Chapter 1: The Road to Nowhere
The year I was at my most timid, my wealthy biological parents found me and brought me home.
My knuckles turned white as I clutched the seatbelt, watching mile after mile of highway blur past the window. The air in the car felt too thick, the leather seats creaking every time I shifted, and the faint scent of Mom's perfume mixing with my own panic. Every so often, I’d sniffle hard, swiping at my eyes with the sleeve of my old hoodie, trying to hide how much I was falling apart.
I couldn’t stop sobbing, the kind of ugly-cry that fogs up the window and makes your chest ache. My nose ran, my chest heaved with big, messy gasps. I tried to muffle the sound, but the seats only seemed to echo my crying louder, making my embarrassment worse.
Mom and Dad thought I was overwhelmed with joy, moved to tears. They kept glancing back at me, their smiles soft and watery. Mom reached back and patted my knee, thinking she was comforting her homesick, overjoyed daughter. Dad fiddled with the radio, searching for something soothing until he finally settled on a country station, the kind with warm guitar twangs and lyrics about coming home.
I wanted to tell them the truth, but the words jammed up behind my teeth. What if they didn’t want a daughter who was this much of a mess? The truth was, I was terrified.
I’d read too many stories about daughters swapped at birth—after the real daughter returns home, she’s rarely welcomed.
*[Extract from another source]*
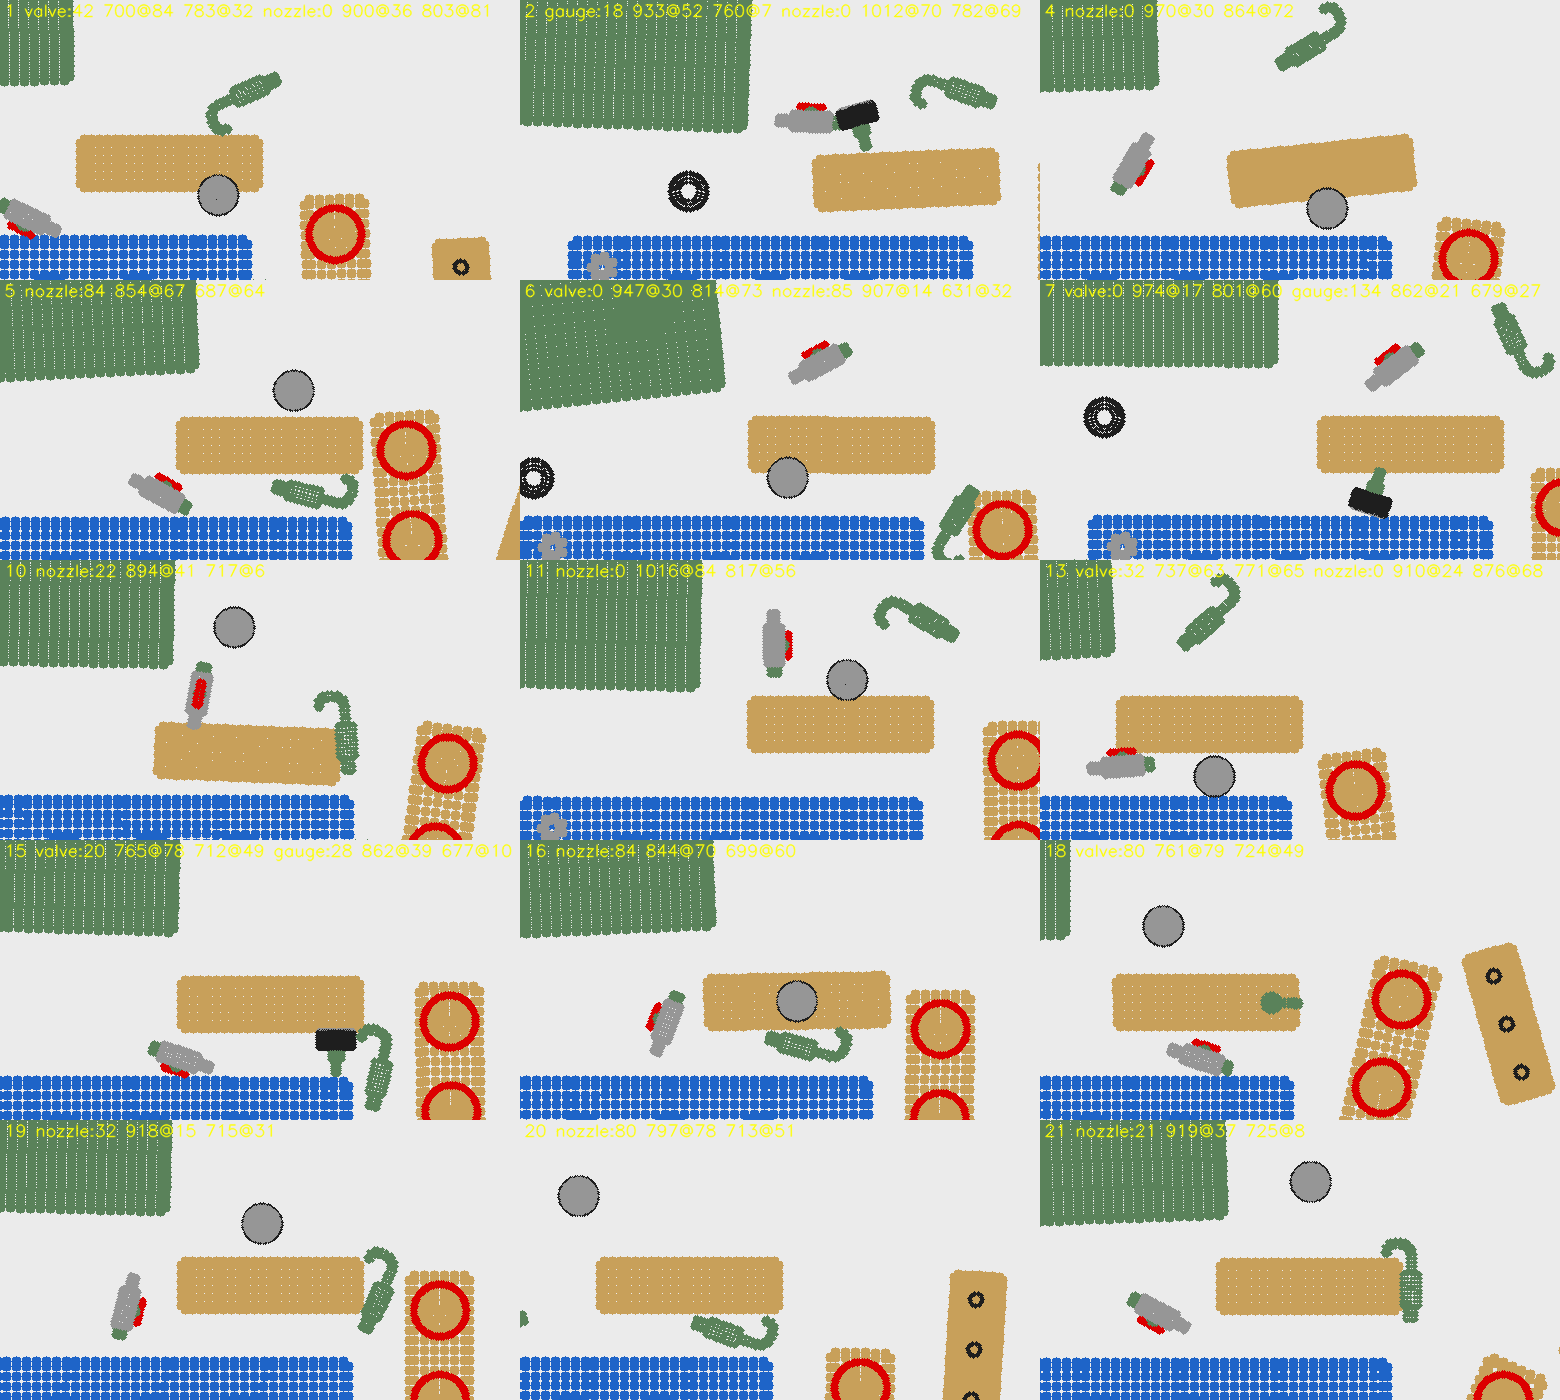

Everyone is biased toward the fake one, while the real daughter is ignored, mistreated, or even has her kidney or heart cut out.
Those stories—urban legends on Reddit threads, dramatic movies, and every other soap on cable—were etched into my brain. It was always the same: the outsider never stood a chance.
The new home is basically a den of monsters. Monsters in cashmere and pearls, lurking behind sprawling lawns, pristine white fences, and HOA rules about mailbox height. I imagined secret arguments behind closed doors, looks of disappointment exchanged over silent dinners. The kind of coldness that seeps in and makes you wish for your old, messy, noisy family.
I was a total coward. I’d always been the kid who flinched at jump scares and worried about getting lost in the grocery store. Even now, my hands shook as I tried to calm myself, but all I could picture was being the next tragic headline on the local news.